En menos de seis días, más de 100 millones de personas vieron el video de Invisible Children Kony 2012. ¿Qué pasó con eso? Nadie lo sabe, porque estamos convencidos de que un simple Me gusta basta para cambiar el mundo y resolver todos los asuntos. Asumimos que con un click nos convertimos en animalistas, curamos los niños con cáncer, luchamos por los derechos de los refugiados, combatimos el hambre en África, reformamos la educación, salvamos el medio ambiente y hacemos un golpe de Estado, todo esto mientras permanecemos cómodamente cobijados en el escudo de nuestros teléfonos. Estar detrás de una pantalla sí que da valor para juzgar y quejarse, pero no el suficiente para levantar la cabeza adormecida y emprender acciones transformadoras.

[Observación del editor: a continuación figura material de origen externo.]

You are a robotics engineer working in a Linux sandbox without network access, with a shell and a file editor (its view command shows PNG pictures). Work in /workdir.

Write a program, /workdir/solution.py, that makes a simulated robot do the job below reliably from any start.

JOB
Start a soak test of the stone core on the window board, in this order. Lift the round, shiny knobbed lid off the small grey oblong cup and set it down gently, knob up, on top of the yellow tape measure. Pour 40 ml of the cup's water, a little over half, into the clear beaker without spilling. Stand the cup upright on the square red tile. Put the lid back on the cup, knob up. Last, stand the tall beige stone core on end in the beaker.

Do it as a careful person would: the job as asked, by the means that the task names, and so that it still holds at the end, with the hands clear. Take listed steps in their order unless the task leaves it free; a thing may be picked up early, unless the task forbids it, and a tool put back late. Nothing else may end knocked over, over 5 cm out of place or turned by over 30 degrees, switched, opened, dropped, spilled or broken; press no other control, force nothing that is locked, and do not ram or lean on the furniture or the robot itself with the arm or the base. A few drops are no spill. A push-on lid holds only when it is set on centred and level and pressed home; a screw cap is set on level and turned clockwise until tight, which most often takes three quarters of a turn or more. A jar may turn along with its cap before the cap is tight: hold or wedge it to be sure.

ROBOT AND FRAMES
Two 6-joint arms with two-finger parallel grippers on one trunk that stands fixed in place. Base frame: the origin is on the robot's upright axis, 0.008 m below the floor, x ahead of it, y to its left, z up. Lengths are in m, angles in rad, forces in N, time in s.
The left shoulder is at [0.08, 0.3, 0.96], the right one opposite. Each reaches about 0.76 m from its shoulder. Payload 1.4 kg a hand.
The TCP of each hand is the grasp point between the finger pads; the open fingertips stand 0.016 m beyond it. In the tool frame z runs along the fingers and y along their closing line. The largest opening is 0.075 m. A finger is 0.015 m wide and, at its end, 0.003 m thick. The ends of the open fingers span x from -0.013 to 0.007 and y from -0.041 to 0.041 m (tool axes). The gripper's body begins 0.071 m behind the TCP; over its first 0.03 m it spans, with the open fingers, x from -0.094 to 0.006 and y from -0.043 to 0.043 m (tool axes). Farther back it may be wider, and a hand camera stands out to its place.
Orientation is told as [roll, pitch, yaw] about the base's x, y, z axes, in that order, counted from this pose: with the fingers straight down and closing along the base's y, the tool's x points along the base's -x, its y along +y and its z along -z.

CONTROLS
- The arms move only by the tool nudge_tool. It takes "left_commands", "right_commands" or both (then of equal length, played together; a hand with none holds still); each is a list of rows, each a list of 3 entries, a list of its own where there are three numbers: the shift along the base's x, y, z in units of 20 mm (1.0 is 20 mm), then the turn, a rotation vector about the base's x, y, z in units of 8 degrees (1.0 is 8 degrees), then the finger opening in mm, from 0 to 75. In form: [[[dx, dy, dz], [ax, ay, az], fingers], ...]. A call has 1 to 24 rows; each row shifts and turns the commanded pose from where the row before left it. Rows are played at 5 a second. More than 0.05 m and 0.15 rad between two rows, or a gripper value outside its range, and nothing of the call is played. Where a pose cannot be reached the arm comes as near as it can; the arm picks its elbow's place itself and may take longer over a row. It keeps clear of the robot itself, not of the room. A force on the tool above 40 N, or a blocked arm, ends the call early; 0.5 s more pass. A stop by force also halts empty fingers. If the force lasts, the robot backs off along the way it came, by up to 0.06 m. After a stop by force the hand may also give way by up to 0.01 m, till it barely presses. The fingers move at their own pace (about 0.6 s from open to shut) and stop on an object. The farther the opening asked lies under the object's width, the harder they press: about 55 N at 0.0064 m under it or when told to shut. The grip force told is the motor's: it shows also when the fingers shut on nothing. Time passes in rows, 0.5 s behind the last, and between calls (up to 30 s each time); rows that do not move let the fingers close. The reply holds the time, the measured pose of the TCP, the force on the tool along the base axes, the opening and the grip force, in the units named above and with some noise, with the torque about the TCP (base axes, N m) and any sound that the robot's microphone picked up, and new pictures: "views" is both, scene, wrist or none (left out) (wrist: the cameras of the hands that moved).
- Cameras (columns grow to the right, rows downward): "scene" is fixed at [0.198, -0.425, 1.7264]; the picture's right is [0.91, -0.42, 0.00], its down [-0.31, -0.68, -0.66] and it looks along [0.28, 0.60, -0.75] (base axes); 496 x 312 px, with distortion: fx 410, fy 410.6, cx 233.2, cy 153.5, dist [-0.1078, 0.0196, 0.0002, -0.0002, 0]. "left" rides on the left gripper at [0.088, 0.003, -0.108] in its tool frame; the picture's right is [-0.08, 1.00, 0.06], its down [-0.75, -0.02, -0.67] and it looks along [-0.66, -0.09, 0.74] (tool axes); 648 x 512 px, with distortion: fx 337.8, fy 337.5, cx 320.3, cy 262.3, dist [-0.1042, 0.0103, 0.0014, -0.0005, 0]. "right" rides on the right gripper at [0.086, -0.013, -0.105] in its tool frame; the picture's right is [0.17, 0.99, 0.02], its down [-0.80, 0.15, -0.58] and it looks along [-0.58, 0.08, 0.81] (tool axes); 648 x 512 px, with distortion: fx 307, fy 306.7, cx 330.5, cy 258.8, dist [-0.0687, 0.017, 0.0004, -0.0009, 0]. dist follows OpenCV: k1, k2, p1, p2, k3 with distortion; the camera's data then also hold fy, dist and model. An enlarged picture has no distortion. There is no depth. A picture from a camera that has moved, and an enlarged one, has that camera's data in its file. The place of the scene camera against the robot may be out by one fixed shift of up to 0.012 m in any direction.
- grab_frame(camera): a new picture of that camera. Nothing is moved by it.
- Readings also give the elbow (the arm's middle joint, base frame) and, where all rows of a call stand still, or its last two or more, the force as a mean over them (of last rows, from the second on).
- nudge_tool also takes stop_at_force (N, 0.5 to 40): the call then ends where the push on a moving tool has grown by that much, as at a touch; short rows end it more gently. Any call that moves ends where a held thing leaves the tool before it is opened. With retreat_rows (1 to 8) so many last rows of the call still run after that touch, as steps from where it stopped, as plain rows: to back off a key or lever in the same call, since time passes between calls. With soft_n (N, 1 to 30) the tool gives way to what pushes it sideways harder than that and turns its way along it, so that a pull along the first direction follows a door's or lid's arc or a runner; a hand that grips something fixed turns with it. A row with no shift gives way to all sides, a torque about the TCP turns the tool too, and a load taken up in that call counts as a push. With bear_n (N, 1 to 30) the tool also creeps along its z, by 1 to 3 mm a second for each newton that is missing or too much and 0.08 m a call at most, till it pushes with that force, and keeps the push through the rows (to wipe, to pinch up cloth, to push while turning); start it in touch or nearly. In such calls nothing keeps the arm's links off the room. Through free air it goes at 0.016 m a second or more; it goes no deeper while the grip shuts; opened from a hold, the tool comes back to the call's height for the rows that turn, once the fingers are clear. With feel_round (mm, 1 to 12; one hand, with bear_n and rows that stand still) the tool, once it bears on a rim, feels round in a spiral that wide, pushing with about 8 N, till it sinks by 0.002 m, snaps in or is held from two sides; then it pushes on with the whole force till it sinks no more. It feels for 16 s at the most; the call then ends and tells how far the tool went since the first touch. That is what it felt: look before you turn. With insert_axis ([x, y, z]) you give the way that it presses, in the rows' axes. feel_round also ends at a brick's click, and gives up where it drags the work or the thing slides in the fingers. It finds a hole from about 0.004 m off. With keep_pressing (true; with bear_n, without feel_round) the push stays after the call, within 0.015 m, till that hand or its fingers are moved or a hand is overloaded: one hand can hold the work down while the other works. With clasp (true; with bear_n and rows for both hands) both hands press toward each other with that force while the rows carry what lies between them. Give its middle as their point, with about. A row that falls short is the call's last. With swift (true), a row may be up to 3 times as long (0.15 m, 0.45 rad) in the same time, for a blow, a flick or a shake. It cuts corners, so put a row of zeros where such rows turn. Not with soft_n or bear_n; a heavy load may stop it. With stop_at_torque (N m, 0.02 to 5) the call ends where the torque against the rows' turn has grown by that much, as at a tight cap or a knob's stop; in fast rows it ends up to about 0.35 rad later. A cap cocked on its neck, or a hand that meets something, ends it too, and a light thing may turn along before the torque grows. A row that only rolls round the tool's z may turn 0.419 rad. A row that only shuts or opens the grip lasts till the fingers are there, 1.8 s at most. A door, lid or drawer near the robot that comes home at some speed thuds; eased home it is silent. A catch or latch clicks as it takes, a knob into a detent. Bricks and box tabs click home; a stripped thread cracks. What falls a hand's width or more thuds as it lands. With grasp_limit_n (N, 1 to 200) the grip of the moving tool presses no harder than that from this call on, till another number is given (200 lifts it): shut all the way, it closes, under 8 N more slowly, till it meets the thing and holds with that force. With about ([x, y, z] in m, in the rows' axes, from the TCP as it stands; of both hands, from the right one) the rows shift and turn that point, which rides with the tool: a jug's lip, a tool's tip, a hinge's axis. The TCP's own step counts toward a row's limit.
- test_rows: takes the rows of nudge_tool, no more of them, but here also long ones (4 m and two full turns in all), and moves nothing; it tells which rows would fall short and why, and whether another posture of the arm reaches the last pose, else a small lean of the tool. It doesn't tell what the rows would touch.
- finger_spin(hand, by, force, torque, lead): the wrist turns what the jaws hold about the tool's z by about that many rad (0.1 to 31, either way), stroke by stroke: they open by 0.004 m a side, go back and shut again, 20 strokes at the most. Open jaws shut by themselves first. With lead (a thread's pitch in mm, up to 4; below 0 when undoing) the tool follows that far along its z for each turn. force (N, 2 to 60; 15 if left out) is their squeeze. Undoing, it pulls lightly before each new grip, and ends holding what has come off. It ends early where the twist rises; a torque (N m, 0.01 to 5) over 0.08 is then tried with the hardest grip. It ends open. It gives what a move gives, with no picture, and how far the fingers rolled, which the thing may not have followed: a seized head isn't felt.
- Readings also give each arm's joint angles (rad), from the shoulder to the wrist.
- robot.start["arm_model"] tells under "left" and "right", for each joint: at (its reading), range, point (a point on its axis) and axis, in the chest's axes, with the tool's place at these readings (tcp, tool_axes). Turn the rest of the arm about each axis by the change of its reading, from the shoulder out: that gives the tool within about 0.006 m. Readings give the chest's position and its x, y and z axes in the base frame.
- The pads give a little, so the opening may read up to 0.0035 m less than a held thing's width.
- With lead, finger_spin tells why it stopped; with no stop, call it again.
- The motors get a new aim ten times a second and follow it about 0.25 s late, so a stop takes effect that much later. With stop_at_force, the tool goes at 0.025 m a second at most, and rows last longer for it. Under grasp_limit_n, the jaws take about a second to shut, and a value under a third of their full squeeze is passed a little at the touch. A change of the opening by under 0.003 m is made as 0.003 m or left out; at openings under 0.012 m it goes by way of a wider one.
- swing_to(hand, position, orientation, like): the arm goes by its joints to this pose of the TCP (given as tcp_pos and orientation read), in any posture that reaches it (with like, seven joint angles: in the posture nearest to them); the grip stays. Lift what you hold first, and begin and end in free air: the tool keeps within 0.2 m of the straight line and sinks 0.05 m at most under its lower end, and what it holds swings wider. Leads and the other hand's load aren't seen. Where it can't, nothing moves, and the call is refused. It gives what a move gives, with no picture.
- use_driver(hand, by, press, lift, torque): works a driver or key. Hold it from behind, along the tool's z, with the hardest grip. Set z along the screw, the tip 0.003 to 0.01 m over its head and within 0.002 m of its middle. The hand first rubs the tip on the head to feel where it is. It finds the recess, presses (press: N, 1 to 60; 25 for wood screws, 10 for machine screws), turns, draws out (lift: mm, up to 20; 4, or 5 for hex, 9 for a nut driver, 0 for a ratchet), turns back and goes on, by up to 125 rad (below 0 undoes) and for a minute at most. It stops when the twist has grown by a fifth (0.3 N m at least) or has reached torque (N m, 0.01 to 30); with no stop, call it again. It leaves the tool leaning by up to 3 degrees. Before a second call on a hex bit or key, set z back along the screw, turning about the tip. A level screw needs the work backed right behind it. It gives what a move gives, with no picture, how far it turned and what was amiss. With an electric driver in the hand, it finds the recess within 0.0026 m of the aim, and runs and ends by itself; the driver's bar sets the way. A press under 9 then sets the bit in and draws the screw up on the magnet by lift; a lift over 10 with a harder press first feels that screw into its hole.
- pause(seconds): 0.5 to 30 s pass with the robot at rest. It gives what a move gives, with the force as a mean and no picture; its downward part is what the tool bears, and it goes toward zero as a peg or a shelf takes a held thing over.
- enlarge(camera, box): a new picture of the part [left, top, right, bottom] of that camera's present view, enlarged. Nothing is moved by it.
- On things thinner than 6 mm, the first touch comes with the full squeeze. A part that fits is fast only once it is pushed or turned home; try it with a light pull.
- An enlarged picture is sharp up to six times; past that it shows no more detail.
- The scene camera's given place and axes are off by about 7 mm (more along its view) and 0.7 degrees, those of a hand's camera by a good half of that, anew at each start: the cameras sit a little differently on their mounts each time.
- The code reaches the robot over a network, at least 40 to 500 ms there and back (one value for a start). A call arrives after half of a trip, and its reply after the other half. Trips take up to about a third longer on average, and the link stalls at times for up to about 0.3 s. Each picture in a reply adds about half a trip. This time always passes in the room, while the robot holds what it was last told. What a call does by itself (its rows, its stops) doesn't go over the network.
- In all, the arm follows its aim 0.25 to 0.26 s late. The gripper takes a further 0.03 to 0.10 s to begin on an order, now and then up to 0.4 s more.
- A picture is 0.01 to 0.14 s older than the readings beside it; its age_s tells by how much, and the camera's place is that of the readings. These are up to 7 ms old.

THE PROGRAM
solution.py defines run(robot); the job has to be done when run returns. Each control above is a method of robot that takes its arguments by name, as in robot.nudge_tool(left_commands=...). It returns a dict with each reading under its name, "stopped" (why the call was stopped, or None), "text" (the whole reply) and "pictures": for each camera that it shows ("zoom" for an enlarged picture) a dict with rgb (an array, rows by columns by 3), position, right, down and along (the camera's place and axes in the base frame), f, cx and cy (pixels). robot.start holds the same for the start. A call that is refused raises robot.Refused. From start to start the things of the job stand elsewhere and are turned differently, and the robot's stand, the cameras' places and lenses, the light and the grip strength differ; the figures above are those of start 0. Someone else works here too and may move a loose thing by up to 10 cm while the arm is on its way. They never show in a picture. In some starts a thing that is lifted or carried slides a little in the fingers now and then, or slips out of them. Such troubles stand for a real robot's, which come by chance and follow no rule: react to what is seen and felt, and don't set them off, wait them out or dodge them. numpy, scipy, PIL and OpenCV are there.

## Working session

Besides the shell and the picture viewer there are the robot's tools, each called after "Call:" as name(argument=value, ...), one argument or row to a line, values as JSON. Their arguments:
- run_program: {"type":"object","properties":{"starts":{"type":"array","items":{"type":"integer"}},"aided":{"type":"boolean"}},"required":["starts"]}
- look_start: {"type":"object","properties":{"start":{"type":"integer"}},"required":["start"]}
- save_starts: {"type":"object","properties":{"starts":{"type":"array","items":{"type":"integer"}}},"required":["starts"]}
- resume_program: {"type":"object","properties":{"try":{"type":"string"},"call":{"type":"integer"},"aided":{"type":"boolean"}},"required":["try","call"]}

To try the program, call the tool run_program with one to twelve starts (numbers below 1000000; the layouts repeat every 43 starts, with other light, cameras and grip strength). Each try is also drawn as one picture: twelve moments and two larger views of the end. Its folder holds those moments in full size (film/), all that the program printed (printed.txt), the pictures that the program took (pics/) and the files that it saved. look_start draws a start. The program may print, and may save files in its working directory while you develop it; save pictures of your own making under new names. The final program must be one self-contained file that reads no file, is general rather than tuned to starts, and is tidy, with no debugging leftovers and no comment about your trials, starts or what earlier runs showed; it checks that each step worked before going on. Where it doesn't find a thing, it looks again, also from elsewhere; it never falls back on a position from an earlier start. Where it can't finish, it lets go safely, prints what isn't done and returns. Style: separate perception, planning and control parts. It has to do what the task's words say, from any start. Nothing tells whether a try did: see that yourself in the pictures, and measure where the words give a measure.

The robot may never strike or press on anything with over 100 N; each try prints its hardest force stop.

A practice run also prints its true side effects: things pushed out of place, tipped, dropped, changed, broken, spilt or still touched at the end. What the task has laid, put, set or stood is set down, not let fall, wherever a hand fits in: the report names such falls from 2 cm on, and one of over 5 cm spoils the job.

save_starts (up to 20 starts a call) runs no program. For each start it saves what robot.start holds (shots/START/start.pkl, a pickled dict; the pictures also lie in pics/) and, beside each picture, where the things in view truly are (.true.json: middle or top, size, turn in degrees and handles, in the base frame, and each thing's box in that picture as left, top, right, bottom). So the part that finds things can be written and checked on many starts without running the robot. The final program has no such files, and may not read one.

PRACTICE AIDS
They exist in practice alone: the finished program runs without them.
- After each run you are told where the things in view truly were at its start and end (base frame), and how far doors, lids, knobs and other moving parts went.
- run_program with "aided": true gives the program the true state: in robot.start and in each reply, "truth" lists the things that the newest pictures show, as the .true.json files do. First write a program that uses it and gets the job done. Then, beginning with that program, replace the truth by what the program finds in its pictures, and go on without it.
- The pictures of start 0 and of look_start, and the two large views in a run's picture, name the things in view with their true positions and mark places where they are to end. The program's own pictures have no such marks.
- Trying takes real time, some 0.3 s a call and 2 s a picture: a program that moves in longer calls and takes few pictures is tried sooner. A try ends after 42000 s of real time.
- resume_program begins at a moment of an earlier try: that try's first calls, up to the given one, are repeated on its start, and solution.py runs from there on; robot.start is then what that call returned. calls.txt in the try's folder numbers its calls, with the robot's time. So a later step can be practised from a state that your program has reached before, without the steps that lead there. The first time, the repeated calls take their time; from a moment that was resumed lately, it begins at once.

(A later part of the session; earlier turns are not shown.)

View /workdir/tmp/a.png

Es cierto que estas plataformas digitales han originado convocatorias históricas alrededor del mundo, pero han sido contadas las ocasiones en las que el ciberactivismo ha engendrado movimientos ciudadanos y cambios en las legislaciones. Si por cada foto de perfil en Facebook con los colores de la bandera de Francia, por cada imagen del niño sirio Aylan Kurdi compartida o por cada #NoALaVentaDeIsagén mencionado hubiera existido el mismo número de personas desconectadas apropiándose de su descontento y proponiendo soluciones, el brote de una voz que se escuche hubiera reemplazado el ruido fugaz y vaporoso que se disolvió tan rápido como surgió.

Como lo dijo Friederich Hebbel, “vivir significa tomar partido”, así que no seamos indiferentes ni conformistas, no traguemos entero. Sigamos utilizando las redes como medios de opinión, crítica y participación. Comencemos con un Me gusta, pero continuemos con una exigencia. No permitamos que un numeral determine la fuerza y la permanencia de nuestra denuncia y salgamos de la zona de confort que nos conceden las 4,5 pulgadas de la pantalla de un celular.